Фризе не пошел в столовую, где стоял бар с напитками, а достал из холодильника большую квадратную бутылку водки «Парламент». Скрывая усмешку, водрузил в центре стола.
Рамодин поморщился. Свою неприязнь к российскому парламенту он уже давно перенес и на водку с таким названием. Но сейчас возражать не стал. Постеснялся.

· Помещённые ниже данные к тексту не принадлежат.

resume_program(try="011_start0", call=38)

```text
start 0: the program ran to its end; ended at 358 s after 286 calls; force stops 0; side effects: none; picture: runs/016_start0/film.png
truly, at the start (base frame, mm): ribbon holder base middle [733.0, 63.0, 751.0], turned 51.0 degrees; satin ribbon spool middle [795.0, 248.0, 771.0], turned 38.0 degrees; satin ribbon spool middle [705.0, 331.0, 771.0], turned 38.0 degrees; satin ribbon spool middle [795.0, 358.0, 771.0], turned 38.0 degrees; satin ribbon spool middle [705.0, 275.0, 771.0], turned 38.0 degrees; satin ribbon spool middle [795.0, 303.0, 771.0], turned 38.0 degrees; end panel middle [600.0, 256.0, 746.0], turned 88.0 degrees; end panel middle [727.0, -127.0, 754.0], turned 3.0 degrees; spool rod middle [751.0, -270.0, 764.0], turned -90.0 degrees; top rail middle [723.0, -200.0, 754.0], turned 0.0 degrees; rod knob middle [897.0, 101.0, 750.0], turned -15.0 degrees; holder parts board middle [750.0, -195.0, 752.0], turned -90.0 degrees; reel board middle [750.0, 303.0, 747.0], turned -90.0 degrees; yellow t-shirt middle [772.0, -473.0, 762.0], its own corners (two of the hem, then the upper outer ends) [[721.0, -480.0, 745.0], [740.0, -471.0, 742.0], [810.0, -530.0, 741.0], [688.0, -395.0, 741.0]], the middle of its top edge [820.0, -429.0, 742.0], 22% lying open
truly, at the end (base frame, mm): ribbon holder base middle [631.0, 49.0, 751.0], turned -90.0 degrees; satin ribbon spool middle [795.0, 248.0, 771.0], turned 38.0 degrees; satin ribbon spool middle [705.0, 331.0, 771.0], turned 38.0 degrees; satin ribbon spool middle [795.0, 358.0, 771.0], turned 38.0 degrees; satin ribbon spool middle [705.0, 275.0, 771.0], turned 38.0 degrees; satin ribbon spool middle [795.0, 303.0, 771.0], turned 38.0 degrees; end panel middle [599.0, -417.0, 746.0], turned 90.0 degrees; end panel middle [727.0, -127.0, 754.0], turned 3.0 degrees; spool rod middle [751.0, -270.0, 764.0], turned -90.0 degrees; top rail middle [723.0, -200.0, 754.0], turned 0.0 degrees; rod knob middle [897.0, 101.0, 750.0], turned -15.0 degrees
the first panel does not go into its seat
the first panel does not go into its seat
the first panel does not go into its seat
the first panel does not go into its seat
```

Обед не задался с самого начала. Первая, как и следует из популярной среди любителей выпить присказки, прошла «колом». Но и вторая не «взвилась соколом». Евгений только пригубил рюмку и отставил в сторону. «Мелкие пташечки» и вообще не воспоследовали.
— Может быть, ты объяснишь мне свои каракули рядом с фамилией Рамодин? — мрачно спросил полковник, не поднимая взгляда от тарелки, на которой безнадежно остывала с такой любовью приготовленная Владимиром свинина на косточке. Фризе был готов присягнуть на уголовном кодексе: приятель уже сожалеет о том, что не расправился с ней, прежде чем задавать вопрос. Обычно за столом они балагурили на отвлеченные темы. Если имелись причины для серьезного разговора, начинали его уже после кофе.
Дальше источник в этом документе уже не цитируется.